II. APPLICATION OF ARTICLE 41 OF THE CONVENTION
- Article
41 of the Convention provides:
“If the Court finds that there has been a
violation of the Convention or the Protocols thereto, and if the
internal law of the High Contracting Party concerned allows only
partial reparation to be made, the Court shall, if necessary, afford
just satisfaction to the injured party.”
A. Damage
- The
applicant claimed 100,000 (EUR) in respect of pecuniary damage. He
further claimed non-pecuniary damage for the anguish and debasement
suffered as a result of the length of the proceedings. He left the
amount of the award to the Court's discretion.
- The
Government contested these claims as unsubstantiated arguing that
there was no causal link between the alleged violation and the damage
claimed. They invited the Court to consider that the eventual finding
of a violation would constitute in itself sufficient compensation for
any damage in the present case.
- The
Court does not discern any causal link between the violation found
and the pecuniary damage alleged. Moreover, that claim is
unsubstantiated as the applicant did not provide any document
supporting it. The Court therefore rejects this claim. On the other
hand, the applicant must have sustained non-pecuniary damage. Ruling
on an equitable basis, the Court awards him EUR 500 under that head.
B. Costs and expenses
- The
applicant did not seek reimbursement for costs and expenses.

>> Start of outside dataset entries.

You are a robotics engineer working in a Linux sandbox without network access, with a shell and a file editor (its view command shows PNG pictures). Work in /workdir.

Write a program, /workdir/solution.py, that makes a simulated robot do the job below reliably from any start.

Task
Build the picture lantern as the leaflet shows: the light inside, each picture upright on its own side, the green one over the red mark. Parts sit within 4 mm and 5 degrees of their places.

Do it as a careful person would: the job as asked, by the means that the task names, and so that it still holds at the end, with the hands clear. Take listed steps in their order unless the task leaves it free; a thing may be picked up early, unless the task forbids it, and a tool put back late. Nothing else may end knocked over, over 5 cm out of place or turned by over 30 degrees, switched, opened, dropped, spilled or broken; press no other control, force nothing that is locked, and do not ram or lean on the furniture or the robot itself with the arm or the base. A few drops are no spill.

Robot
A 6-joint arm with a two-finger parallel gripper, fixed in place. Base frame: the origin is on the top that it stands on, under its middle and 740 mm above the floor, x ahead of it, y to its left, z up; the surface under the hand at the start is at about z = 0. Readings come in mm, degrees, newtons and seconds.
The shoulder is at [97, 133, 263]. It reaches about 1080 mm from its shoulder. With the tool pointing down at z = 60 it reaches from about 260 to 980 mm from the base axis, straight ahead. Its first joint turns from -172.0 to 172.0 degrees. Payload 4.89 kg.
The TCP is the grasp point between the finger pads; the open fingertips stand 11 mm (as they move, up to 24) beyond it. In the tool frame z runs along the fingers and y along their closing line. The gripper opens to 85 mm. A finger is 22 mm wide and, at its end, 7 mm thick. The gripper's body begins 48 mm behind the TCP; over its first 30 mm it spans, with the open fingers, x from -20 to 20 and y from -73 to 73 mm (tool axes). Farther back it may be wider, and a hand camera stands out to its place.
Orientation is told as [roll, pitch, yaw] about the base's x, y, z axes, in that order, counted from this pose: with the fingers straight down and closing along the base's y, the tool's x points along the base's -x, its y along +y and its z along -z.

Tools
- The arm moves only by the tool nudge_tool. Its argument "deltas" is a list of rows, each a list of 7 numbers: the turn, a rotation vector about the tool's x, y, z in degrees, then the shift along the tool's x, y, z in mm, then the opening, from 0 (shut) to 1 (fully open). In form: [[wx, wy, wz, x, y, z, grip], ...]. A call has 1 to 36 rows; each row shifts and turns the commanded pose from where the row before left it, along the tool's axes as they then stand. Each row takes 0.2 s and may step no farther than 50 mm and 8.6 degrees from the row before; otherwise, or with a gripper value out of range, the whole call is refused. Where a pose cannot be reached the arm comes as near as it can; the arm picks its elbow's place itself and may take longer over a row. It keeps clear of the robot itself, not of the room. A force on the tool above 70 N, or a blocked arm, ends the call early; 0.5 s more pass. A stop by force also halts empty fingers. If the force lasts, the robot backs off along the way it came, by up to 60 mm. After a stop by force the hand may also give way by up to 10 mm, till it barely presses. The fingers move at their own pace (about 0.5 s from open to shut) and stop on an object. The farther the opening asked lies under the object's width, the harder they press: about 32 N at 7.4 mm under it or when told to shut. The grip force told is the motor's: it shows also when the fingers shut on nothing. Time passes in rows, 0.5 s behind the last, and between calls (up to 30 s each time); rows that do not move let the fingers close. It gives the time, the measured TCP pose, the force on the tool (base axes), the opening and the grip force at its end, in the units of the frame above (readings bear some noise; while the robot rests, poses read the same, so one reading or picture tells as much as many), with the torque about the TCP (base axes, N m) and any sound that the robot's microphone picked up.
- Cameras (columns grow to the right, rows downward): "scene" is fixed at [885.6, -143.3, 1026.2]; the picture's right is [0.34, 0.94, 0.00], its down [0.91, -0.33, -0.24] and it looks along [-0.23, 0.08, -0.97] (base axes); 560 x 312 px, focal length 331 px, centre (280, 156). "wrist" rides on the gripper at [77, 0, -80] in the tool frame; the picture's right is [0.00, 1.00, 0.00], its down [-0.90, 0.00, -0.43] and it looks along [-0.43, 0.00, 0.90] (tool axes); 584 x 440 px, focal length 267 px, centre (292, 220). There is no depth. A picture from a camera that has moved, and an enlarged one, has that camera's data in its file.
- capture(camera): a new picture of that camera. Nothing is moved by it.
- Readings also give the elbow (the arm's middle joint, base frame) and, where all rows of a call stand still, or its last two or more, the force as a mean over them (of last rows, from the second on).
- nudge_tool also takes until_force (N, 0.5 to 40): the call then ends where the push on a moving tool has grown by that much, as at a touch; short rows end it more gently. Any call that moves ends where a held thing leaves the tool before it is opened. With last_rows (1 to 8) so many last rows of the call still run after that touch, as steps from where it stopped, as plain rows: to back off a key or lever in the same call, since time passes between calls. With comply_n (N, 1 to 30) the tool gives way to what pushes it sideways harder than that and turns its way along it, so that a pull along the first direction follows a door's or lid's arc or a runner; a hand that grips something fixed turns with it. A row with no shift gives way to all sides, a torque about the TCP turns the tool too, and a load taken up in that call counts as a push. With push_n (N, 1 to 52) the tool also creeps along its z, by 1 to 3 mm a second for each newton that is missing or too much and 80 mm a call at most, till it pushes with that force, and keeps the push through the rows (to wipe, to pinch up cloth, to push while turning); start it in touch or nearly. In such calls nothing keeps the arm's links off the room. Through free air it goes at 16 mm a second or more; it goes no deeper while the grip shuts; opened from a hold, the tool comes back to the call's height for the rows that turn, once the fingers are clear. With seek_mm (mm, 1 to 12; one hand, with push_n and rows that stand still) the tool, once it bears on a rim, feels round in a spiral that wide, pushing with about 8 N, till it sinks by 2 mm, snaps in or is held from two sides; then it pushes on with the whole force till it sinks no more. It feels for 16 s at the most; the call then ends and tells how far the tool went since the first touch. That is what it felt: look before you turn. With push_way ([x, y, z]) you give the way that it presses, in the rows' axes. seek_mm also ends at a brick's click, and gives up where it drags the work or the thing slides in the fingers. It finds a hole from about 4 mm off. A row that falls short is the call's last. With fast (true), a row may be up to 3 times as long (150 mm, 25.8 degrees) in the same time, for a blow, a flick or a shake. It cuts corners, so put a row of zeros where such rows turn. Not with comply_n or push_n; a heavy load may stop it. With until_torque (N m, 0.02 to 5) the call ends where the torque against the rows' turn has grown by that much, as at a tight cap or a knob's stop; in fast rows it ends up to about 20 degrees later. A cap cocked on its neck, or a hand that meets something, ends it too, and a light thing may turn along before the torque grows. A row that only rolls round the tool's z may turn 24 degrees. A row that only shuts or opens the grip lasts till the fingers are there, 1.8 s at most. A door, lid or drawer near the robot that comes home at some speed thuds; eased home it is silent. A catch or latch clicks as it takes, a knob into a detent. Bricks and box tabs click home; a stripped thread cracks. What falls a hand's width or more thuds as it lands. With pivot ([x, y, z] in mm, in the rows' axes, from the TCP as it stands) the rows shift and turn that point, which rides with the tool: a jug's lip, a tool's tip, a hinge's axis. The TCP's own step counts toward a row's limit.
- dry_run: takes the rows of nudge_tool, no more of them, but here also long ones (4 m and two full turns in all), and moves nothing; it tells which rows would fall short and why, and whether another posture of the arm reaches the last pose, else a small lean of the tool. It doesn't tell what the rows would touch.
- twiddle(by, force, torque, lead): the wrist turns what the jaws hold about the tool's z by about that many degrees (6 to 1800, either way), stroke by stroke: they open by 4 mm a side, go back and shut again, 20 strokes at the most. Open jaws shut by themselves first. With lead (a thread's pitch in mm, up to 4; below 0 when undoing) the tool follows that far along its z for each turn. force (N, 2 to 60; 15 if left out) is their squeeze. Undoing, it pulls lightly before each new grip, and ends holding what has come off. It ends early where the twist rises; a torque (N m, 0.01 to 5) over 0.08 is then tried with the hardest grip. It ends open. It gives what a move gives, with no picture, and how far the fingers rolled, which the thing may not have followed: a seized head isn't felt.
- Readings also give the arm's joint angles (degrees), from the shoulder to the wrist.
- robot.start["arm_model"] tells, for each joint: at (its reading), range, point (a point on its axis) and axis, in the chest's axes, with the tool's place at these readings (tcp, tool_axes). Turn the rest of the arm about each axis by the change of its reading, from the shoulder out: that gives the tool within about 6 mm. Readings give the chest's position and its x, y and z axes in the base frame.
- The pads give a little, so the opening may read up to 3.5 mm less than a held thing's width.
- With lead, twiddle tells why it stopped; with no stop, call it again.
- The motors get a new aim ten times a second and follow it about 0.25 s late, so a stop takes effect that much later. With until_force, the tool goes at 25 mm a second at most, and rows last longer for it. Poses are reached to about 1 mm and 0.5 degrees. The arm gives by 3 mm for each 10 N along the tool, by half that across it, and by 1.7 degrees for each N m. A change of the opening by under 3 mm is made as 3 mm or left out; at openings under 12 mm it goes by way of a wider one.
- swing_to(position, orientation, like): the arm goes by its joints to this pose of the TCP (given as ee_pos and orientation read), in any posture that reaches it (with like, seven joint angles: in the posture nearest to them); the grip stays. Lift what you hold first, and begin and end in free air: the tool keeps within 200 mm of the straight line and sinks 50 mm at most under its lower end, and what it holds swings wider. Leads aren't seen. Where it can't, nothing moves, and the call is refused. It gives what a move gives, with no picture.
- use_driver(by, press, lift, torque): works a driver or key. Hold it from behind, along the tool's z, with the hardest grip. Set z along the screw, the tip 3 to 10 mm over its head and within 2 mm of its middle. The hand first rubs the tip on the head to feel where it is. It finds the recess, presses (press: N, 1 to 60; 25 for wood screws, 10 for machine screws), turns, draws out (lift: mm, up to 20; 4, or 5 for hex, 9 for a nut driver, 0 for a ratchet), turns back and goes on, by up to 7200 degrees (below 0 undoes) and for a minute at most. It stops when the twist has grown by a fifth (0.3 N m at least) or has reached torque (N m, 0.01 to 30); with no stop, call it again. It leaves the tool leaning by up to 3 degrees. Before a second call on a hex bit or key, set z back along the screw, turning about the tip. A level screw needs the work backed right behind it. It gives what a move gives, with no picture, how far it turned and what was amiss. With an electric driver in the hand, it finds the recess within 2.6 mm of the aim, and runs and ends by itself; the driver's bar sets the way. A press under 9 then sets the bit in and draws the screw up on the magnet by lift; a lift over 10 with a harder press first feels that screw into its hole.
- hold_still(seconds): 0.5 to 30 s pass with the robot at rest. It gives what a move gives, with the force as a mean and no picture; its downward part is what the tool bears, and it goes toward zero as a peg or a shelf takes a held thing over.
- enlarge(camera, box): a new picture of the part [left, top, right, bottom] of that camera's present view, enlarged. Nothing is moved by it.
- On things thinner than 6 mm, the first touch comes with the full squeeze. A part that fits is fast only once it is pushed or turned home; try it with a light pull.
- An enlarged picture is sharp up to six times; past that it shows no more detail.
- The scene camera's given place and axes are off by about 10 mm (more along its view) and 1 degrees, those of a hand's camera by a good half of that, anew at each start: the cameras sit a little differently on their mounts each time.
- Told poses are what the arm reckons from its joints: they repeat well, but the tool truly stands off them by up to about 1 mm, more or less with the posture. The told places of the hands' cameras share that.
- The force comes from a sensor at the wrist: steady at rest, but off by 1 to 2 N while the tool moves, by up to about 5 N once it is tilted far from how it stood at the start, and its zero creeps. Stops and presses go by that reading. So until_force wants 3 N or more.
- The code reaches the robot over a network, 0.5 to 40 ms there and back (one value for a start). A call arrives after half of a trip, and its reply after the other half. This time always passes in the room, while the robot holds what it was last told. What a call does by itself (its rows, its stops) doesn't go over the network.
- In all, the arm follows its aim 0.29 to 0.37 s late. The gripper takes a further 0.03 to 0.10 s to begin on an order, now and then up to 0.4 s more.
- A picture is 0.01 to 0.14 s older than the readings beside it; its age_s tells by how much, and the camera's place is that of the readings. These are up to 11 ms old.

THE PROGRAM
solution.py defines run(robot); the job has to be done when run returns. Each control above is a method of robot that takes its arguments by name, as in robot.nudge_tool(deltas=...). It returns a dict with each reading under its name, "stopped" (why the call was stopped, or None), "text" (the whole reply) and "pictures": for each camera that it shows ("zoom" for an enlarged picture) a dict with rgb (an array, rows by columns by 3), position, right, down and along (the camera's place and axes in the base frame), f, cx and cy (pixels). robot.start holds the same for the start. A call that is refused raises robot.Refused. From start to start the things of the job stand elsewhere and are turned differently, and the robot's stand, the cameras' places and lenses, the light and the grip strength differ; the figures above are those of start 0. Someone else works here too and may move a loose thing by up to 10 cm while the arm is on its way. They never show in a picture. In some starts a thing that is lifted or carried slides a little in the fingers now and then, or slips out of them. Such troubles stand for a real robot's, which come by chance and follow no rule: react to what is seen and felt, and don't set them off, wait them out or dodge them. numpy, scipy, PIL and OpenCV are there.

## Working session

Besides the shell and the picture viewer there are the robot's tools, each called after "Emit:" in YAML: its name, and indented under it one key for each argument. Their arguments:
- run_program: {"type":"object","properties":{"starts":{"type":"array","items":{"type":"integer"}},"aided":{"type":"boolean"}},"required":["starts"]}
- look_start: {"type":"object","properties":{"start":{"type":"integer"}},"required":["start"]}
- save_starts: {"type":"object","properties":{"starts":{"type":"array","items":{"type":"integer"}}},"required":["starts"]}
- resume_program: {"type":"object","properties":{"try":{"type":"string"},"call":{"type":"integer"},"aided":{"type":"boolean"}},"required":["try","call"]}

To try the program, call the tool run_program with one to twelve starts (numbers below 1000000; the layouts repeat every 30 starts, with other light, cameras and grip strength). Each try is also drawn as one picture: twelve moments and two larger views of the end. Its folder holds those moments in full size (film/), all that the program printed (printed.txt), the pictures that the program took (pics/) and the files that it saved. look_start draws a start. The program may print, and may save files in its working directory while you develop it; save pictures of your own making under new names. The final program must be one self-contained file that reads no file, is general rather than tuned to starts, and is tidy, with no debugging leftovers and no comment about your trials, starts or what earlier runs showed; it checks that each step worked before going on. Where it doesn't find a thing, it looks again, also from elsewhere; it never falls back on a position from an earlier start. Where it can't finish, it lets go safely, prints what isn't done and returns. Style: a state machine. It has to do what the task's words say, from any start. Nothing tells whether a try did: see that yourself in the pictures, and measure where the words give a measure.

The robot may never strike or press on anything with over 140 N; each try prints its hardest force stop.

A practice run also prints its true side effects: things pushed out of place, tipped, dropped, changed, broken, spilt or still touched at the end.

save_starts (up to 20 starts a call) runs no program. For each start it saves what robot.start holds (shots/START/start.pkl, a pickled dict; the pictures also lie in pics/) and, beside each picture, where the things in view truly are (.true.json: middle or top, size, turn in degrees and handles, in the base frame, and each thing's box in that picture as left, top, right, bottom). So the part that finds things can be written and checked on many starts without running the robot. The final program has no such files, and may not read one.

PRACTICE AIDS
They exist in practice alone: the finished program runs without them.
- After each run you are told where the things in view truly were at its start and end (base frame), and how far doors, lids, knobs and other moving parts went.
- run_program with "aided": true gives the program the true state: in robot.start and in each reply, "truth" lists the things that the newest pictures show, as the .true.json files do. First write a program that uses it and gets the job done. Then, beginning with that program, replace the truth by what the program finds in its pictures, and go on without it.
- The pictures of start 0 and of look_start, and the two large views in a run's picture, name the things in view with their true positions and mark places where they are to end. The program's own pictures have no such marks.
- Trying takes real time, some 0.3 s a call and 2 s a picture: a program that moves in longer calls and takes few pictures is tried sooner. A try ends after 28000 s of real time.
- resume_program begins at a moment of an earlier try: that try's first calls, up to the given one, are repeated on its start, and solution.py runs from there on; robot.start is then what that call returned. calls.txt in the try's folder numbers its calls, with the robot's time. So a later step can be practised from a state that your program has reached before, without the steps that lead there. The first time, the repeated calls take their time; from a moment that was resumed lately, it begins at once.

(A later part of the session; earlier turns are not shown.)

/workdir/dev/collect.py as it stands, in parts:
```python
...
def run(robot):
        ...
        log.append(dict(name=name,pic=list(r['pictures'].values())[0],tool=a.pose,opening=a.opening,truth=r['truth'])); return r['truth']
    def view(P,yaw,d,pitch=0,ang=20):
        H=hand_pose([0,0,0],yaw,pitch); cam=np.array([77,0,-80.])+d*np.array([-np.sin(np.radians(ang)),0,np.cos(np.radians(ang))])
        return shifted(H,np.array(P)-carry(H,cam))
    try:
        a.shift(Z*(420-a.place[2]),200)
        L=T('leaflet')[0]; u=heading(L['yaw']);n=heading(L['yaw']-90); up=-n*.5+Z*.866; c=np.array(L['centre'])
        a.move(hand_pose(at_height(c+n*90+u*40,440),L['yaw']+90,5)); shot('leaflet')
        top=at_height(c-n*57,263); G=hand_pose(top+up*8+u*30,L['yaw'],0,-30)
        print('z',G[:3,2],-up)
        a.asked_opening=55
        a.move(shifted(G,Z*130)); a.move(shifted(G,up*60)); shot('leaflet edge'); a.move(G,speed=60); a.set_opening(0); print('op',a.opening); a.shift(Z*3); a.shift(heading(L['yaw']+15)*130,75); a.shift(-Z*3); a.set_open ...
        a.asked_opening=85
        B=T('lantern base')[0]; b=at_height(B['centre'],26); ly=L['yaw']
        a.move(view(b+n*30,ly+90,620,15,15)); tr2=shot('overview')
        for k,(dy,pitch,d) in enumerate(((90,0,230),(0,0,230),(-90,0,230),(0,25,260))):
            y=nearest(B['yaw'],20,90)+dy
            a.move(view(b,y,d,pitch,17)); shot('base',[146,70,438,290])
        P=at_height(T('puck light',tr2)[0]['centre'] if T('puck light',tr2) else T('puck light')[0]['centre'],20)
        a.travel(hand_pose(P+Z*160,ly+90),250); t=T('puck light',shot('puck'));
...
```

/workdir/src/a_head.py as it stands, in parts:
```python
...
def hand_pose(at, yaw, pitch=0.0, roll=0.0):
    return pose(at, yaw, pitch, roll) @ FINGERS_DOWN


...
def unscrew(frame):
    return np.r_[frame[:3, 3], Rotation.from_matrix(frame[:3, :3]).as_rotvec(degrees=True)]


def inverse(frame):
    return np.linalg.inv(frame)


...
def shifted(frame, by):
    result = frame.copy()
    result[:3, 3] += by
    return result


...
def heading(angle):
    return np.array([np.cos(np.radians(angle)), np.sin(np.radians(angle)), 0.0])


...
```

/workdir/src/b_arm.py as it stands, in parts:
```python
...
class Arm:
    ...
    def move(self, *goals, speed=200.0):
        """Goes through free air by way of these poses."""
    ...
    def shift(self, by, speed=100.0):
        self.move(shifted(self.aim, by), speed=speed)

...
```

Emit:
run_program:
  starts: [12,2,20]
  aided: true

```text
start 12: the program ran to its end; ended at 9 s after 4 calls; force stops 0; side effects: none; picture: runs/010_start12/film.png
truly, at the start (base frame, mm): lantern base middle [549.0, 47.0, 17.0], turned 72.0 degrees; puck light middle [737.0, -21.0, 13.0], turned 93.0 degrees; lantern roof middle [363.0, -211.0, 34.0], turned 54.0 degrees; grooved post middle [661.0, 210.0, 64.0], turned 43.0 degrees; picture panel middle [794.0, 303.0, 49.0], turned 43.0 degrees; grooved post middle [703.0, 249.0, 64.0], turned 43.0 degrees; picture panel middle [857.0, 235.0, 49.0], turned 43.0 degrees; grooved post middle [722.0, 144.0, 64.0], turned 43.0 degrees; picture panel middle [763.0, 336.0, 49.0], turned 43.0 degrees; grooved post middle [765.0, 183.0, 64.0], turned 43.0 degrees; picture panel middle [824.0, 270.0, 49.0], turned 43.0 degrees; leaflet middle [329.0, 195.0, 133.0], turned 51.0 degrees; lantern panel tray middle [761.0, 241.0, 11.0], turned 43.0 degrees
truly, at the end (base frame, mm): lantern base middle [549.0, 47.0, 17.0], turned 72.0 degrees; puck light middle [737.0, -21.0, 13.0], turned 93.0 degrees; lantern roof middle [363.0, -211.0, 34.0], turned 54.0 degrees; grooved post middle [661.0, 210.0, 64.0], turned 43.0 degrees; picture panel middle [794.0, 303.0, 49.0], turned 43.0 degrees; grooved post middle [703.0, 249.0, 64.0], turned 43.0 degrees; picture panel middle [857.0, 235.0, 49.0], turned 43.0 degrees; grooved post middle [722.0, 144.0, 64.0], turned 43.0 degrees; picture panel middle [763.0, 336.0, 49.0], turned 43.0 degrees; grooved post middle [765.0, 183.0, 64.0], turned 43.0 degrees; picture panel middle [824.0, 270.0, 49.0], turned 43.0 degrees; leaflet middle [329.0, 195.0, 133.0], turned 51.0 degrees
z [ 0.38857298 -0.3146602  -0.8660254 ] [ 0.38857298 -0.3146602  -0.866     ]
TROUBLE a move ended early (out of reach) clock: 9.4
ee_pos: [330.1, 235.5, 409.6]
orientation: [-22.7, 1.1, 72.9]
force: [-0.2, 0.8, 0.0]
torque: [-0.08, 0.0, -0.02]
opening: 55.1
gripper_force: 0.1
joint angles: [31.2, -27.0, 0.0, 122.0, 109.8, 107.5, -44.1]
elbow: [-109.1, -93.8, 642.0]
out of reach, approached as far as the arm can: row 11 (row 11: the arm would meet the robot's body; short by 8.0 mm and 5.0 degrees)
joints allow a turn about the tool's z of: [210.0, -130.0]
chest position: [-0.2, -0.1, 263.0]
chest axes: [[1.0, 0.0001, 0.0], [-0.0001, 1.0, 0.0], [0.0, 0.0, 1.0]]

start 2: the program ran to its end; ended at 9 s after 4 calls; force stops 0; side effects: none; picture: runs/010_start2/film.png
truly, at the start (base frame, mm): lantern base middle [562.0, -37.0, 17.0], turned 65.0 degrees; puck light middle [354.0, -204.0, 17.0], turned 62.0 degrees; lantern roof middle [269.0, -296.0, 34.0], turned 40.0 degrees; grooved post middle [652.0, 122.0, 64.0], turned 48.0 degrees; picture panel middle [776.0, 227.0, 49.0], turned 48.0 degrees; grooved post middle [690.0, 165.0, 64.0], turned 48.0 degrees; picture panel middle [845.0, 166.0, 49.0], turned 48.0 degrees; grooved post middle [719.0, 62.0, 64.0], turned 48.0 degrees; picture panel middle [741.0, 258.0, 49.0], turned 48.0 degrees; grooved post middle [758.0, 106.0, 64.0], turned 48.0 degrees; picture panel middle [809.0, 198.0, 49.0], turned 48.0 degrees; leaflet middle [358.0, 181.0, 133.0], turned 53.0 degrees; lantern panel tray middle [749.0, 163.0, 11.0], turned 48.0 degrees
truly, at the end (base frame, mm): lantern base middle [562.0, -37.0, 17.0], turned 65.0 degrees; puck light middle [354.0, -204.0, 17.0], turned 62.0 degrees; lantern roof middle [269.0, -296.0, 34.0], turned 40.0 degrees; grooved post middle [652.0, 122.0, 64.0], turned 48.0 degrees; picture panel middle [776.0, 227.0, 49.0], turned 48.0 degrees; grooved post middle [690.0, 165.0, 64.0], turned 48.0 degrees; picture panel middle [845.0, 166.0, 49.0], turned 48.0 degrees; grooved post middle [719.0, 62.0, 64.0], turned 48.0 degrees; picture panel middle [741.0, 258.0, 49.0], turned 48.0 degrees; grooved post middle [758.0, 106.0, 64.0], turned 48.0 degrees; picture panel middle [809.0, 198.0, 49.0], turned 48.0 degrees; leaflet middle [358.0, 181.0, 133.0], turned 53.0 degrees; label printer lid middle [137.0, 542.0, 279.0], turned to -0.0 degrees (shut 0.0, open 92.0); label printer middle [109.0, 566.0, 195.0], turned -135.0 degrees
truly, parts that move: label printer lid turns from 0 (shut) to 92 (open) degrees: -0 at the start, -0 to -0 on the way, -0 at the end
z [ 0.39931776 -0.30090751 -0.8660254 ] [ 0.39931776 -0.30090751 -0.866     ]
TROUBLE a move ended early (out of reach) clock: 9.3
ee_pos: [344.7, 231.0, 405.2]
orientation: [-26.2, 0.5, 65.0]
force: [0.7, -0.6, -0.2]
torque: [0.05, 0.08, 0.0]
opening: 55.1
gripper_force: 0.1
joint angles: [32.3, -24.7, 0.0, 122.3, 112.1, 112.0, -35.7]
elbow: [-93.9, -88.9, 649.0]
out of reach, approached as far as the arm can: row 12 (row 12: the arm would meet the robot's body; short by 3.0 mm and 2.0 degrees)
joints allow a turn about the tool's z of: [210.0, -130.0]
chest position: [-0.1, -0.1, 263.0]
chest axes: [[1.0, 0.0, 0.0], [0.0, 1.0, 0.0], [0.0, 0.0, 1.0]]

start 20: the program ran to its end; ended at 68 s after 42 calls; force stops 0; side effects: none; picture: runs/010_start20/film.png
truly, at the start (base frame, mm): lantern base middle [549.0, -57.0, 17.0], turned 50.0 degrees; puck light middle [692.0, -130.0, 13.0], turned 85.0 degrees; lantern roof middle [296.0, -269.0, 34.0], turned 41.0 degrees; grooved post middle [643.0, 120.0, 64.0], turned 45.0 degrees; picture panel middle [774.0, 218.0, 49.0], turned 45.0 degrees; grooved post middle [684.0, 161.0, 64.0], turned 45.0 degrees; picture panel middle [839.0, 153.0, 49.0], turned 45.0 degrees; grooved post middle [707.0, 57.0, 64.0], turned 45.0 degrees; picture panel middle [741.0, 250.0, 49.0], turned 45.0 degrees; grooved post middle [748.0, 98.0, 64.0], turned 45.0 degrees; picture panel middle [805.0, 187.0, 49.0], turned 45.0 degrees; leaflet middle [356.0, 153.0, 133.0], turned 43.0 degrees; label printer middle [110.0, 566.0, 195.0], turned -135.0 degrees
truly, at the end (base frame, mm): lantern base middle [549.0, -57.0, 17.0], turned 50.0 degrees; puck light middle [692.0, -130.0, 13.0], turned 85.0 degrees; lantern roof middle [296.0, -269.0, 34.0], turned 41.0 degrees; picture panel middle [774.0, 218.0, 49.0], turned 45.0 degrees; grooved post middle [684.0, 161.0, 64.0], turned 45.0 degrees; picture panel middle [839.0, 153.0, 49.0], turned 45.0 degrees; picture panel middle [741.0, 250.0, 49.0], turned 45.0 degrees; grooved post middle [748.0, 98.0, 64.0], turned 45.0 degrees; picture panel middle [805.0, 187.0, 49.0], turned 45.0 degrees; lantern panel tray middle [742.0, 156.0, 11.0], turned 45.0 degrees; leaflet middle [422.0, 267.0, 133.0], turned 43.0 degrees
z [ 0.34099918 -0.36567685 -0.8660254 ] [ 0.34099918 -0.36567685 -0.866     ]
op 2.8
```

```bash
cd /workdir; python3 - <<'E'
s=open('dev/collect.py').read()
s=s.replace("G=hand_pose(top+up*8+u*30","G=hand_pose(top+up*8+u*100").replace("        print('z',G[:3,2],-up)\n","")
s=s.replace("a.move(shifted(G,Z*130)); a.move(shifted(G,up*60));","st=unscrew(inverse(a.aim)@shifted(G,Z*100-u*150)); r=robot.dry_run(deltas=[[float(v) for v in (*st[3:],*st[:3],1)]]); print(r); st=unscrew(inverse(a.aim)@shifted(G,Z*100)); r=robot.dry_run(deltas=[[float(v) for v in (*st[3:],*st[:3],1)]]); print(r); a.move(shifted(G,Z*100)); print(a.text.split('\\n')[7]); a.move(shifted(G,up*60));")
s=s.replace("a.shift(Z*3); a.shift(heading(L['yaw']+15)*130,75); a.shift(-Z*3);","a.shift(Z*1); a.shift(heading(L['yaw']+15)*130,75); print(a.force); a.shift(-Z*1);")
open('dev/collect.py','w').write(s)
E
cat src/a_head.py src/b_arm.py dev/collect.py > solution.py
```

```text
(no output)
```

Accordingly, the Court does not award any sum in this respect.
C. Default interest
- The
Court considers it appropriate that the default interest should be
based on the marginal lending rate of the European Central Bank, to
which should be added three percentage points.
FOR THESE REASONS, THE COURT UNANIMOUSLY
- Declares the complaint concerning the excessive
length of the proceedings admissible and the remainder of the
application inadmissible;
- Holds that there has been a violation of Article
6 § 1 of the Convention;
- Holds
(a) that
the respondent State is to pay the applicant, within three months
from the date on which the judgment becomes final in accordance with
Article 44 § 2 of the Convention, EUR 500 (five
hundred euros) in respect of non-pecuniary damage, plus any tax that
may be chargeable, which sum is to be converted into the national
currency of the respondent State at the rate applicable on the date
of settlement;
(b) that
from the expiry of the above-mentioned three months until settlement
simple interest shall be payable on the above amount at a rate equal
to the marginal lending rate of the European Central Bank during the
default period plus three percentage points;
4. Dismisses the remainder of the applicant's claim for just
satisfaction.
Done in English, and notified in writing on 5 July 2007, pursuant to
Rule 77 §§ 2 and 3 of the Rules of Court.